Based on these results we propose the existence of the “shuttle mode” replication of dsRNA as one of the possibilities. “Shuttle mode” replication means the successive strand dissociation replication of dsRNA without dissociation of the enzyme from plus/minus template set, explained as follows. At the end of (–)strand polymerization on the (+)strand template, the enzyme translocates from 5′-terminus of (+)strand template to 3′-terminus of fresh (–)strand and begin to polymerize the next generation (+)strand, dissociating the parent (+)strand. And the end of this time polymerization, the similar event occurs to begin polymerization of the next generation (–)strand, and so on. The enzyme translocation is not fully successful, and all the enzymes dissociate from the plus/minus template sets after many (say 10) shuttling cycle. The phenomena that in the batch replication reaction a growth curve became nearly flat after 240 min [Fig. 3 in Ref. 10] showed probably the life-time of shuttle mode replication. The cause of this lying flat may not be inactivation of the enzyme nor consumption of NTPs. If this explanation is correct, the probability of successful translocation is estimated to be 80%.
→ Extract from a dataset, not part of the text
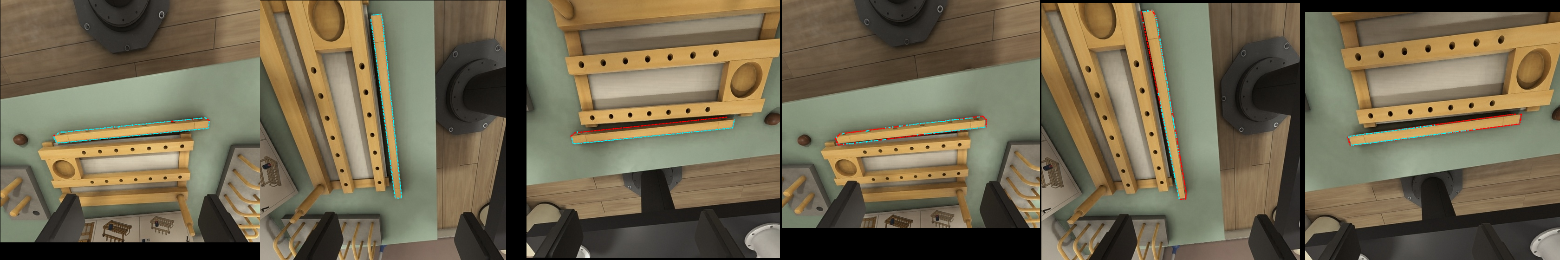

The selected sequences in our serial transfer have passed two criteria; the primer-independent replication of ssRNA (for round 1) and the bi-molecular reaction mode replication of dsRNA (for round 2–17). On the other hand, the C-stretch found in the batch amplification, in which the amplification proceeds based on the primer-independent replication plus shuttle mode, seems to be not favorable for the bi-molecular reaction mode replication of dsRNA, because the terminal sequence having C-stretch cannot breathe easily in comparison with the sequence including weak AU base pair(s). Breathing of the terminal region of dsRNA allows NV3Dpol to bind to the 3′-terminal region and make the initiation complex for the next replication.

Conclusion

NV3Dpol was successfully used for the natural selection type (that is, the fitness = the specific growth rate, as realized in the serial transfer) in vitro selection experiment. Analysis of selected sequences suggested a novel RNA replication mode, that is, the shuttle replication mode. A tentatively recommended terminal sequences for the in vitro evolution with NV3Dpol is 5′-GGGCAAAAA-------------------UUUUACAAC-3′ or 5′-GGGCAAAAA -------------------UUUUACAA-3′. The central region indicated by “--------” is able to have more than 500 nts size encoding a protein of more than 150 a.a. We hope even NV3Dpol itself (510 a.a.) will be coded in this region.